Weekend Reading on Women’s Representation: Remembering the First Black Woman to Run for President; Teenage Girls Are in Crisis

Weekend Reading on Women’s Representation is a compilation of stories about women’s representation in politics, on boards, in sports and entertainment, in judicial offices and in the private sector in the U.S. and around the world—with a little gardening and goodwill mixed in for refreshment!

As RepresentWomen reflects on the Beyond Winner Take All Conference (hosted by the Ash Center) a week later, we remember that progress in women’s representation is slow going. This week’s Weekend Reading highlights the importance of women in politics, and why our democracy falls short when we let them down.

‘Unbought and Unbossed’: The First Black Woman to Run for President

Rep. Shirley Chisholm announcing her candidacy for president in 1972. (Thomas J. Ohalloran / Public Domain)

This article from KCRA news channel 3 highlights Shirley Chisholm, the first Black woman to become a member of U.S. Congress and to run for president. She was a fearless leader who broke barriers throughout her career.

In 1946, she graduated from Brooklyn College and began a career in teaching. She had a passion for helping others, which inspired her to run for political office. She survived three assassination attempts during her presidential run, yet she did not let that stop her. “Unbought and unbossed” was her motto. 

“Shirley Chisholm had a spirit unlike any other. She was a woman of many firsts: the first Black woman to be elected into Congress and the first Black woman to run for president.”
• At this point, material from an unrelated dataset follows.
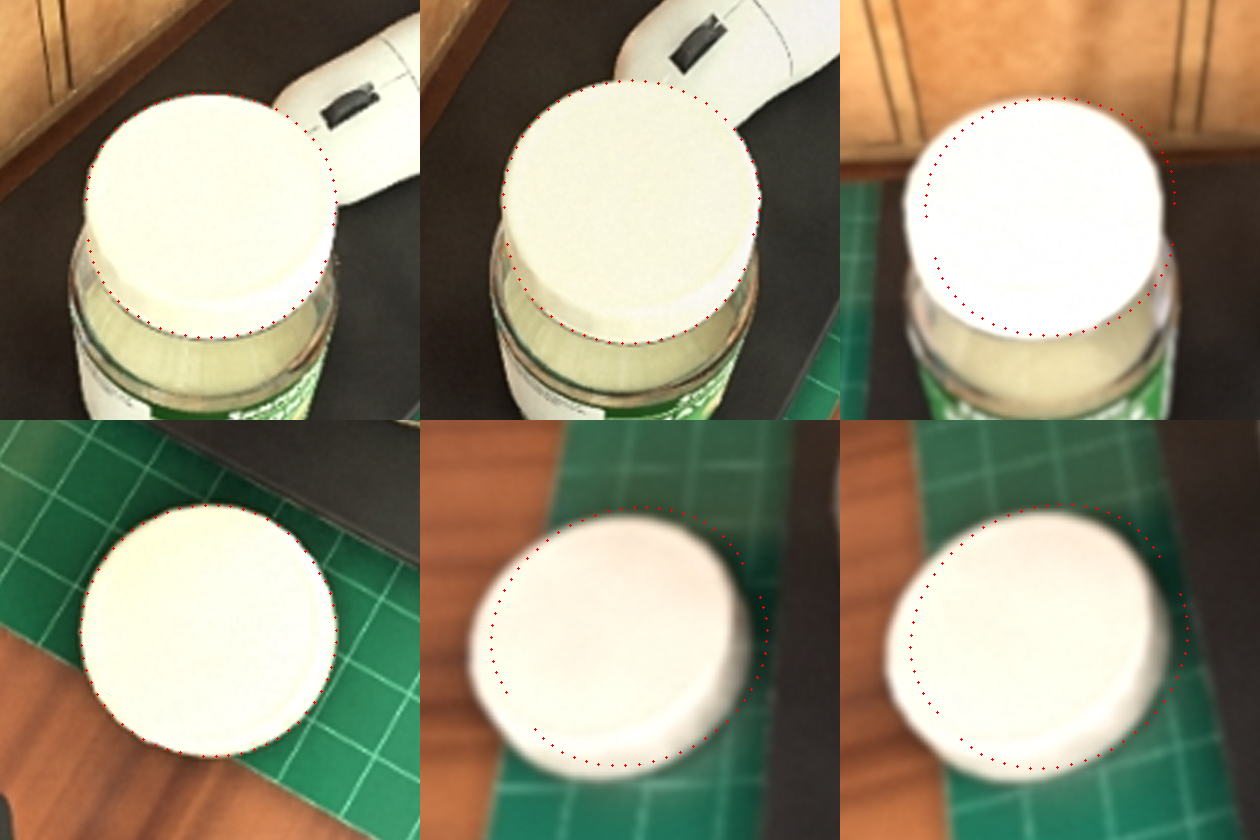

“Chisholm said in a previous interview Barbados was where she gained the ‘spirit and spunk’ to challenge the status quo – characteristics she would carry for the rest of her life…

In 1972, Chisholm announced she was running for president – becoming the first woman and African American to seek a major party’s nomination…

In a previous interview, one reporter questioned whether she believed America was ready for a president that was both Black and a woman…

“I think what is even more important than whether or not America is ready for me as a president is to begin to prepare America for the fact that it is time that other people in America besides white males run for the highest office of this flag,” Chisholm said. “It’s a preparation for the atmosphere to bring about the realization that someday Blacks will lead this country … that someday women will lead this country. That’s what this is all about.”


Teenage Girls Are Overwhelmed With Violence and Trauma

Activists rally outside the State Capitol in support of abortion rights in Atlanta, Ga., on May 14, 2022. (Elijah Nouvelage / AFP via Getty Images)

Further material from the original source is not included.